A BLOG BY DR IAN RECHNER (Follow @ianrechner) FOR OXICM
Habit that we have got used to when ventilating patients
DOI: This is written as a commentary on what we do with patients who are on ventilators. It is not extensively literature reviewed and is more a reflection on some of the things we do in everyday life on the ICU. I am an enthusiast when it comes to ventilators, am a ventilator trainer for Hamilton Medical and my personality is aligned to processes!
Measurement of oxygenation
There often appears to be a focus on PaO2 on a blood gas. If we take a patient with a heart rate of 60, then after 1 day there would have been 86400 heart beats or 86400 Sp02 readings (60bpm x 60minutes x 24 hours). Can we come anywhere near this number of blood gases in a day? In addition we all know Sp02 levels change within a few minute and the oxygen dissociation curve is not fixed in position. As time progresses we may have a device which gives us a continuous Pa02, but I suspect a long running debate on what the “magic number” might be will then develop. As ICUs start to continuously measure end tidal C02, the same argument may apply to PaC02, with the caveat of there being a PaC02-ETC02 gap.
If the European Union brought out a law that a ventilator would only start to work once the patient’s height and sex had been entered, would lives be saved? This would allow the patient’s ideal body weight to be calculated and would give the user a better idea of volumes delivered to that patient. This does not stop the operator entering an erroneous height though!
Absolute vs mls/kg tidal volumes display on the ventilator
Our standard convention is to look at absolute volume on a ventilator. A tidal volume of 500mls is a “nice round number”, which we aim for.
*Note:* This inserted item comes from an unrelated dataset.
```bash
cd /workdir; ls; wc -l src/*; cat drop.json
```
However, if your ideal body weight is 50kg then this is not good, but okay if your IBW is greater than 70kg. In addition our tidal volume alarm limits are often 300 to 800mls. Why is it not 4 to 9 mls/kg?
There is very good data in ARDS patients who are passive on a ventilator that we should use 6-8mls/kg. What do we do with patients who have COPD, patients with normal lungs or patients who are spontaneously breathing on a ventilator? The spontaneously breathing patient with a high minute volume for whatever reason makes this situation even more difficult. Do you sedate, drive the minute volume down and then control the tidal volume that way? Again we all know that our goal is to get patient’s off a ventilator so this strategy will have its faults.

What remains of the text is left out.